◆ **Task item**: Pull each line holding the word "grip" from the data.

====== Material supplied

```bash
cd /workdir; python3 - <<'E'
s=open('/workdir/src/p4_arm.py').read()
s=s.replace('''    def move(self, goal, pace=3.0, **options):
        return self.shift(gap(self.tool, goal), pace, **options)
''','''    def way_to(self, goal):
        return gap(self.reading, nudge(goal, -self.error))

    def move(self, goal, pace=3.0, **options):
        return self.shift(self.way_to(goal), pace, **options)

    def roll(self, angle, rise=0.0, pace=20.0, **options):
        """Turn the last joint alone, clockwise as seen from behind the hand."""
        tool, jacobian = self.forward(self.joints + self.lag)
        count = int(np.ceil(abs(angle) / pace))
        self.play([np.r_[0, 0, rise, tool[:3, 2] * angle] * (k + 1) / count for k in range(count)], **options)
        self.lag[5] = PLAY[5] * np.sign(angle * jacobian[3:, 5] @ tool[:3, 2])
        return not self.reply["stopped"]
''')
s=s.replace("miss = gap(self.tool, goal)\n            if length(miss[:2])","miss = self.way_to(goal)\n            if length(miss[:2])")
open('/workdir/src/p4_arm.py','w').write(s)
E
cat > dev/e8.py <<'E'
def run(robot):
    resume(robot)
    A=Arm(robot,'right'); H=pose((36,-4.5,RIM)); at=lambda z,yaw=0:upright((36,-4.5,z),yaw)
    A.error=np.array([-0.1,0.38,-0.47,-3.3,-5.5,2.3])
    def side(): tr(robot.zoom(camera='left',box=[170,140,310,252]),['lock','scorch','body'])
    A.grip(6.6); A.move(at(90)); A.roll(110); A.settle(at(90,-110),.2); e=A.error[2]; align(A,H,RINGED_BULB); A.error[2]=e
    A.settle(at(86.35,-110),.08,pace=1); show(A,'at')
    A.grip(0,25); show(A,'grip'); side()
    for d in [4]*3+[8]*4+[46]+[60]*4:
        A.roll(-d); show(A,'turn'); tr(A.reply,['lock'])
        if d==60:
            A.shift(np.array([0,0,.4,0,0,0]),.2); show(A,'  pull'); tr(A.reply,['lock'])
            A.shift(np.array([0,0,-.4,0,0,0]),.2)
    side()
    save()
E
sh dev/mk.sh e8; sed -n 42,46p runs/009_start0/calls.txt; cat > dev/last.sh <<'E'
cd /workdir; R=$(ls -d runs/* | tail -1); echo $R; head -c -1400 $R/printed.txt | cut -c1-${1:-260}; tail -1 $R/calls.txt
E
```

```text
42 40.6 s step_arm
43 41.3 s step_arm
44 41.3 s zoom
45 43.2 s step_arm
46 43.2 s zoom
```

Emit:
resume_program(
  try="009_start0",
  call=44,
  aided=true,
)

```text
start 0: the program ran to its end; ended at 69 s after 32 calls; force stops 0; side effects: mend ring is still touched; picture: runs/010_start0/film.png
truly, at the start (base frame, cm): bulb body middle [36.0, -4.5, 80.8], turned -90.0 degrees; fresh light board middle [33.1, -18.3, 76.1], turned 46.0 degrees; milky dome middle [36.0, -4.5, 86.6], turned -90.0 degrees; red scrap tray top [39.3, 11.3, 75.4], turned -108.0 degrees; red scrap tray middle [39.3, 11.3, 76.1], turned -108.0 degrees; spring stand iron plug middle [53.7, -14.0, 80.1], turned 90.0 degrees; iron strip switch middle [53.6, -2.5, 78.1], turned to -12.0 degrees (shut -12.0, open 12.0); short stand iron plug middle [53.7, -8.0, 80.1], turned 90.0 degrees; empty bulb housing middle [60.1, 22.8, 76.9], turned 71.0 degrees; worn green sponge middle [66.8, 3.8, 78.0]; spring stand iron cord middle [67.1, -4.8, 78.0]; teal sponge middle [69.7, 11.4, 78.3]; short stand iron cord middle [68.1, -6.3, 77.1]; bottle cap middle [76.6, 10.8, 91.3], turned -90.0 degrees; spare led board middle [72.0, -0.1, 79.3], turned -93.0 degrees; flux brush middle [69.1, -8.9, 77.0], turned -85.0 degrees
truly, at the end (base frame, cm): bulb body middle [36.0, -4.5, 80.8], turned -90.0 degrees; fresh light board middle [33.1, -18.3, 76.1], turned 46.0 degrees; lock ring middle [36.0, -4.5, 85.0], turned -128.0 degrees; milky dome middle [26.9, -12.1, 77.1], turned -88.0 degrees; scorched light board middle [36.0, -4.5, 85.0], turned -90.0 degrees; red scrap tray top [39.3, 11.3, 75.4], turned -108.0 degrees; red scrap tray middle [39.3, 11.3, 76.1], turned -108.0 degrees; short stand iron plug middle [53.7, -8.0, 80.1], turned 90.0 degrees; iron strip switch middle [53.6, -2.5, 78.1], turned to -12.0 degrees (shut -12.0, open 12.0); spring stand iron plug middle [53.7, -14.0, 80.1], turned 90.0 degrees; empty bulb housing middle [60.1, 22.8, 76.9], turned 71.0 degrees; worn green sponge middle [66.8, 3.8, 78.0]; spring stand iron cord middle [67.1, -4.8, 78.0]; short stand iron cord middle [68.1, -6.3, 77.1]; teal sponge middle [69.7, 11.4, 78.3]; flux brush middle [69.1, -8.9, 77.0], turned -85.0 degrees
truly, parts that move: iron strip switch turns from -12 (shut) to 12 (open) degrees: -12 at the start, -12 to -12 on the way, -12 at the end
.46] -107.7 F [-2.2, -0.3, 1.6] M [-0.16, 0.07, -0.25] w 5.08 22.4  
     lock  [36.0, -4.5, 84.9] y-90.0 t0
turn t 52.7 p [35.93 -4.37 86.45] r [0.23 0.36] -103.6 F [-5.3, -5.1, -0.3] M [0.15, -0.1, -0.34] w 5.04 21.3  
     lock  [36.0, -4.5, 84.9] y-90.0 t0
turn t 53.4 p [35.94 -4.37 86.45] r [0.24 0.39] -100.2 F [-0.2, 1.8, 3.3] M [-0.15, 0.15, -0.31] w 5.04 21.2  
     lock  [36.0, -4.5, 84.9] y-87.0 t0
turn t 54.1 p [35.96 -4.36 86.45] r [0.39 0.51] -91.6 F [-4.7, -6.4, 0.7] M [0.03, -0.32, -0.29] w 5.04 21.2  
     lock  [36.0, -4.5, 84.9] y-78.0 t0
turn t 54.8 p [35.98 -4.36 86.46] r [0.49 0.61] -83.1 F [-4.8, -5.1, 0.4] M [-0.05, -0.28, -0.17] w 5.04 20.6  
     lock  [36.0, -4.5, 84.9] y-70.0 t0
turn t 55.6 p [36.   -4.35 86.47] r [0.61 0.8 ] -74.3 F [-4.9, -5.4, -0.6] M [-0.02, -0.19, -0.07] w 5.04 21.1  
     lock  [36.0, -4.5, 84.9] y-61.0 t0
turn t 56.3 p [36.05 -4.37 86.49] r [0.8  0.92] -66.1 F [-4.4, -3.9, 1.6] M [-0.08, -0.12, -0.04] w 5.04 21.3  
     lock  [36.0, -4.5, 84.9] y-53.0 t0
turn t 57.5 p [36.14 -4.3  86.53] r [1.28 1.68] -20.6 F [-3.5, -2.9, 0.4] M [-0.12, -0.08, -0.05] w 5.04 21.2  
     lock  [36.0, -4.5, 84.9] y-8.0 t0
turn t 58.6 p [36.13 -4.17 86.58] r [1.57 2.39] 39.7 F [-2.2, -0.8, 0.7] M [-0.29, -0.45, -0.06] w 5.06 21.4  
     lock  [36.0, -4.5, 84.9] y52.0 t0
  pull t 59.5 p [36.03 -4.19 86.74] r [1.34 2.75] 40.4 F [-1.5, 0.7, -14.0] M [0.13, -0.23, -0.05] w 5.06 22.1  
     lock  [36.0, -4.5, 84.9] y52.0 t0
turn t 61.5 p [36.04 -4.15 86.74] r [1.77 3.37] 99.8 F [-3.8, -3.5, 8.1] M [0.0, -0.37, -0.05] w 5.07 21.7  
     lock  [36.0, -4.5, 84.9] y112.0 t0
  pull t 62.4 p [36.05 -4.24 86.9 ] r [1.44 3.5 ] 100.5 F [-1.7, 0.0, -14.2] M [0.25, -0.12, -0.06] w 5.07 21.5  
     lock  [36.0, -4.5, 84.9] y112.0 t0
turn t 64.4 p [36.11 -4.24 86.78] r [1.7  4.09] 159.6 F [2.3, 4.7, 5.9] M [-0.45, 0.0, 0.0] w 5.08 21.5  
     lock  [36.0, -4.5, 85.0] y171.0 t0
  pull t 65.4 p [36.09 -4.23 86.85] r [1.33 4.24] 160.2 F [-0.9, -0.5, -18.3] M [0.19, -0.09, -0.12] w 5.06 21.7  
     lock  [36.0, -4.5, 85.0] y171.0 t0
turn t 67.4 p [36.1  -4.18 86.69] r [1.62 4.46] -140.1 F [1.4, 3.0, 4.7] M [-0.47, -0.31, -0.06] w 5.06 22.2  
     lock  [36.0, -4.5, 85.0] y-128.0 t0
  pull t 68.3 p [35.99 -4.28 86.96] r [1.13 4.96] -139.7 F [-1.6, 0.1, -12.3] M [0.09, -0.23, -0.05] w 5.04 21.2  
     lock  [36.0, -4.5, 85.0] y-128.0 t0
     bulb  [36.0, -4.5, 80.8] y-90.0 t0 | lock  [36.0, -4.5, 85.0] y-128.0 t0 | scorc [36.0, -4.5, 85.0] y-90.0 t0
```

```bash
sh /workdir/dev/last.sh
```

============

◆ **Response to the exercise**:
    A.grip(6.6); A.move(at(90)); A.roll(110); A.settle(at(90,-110),.2); e=A.error[2]; align(A,H,RINGED_BULB); A.error[2]=e
    A.grip(0,25); show(A,'grip'); side()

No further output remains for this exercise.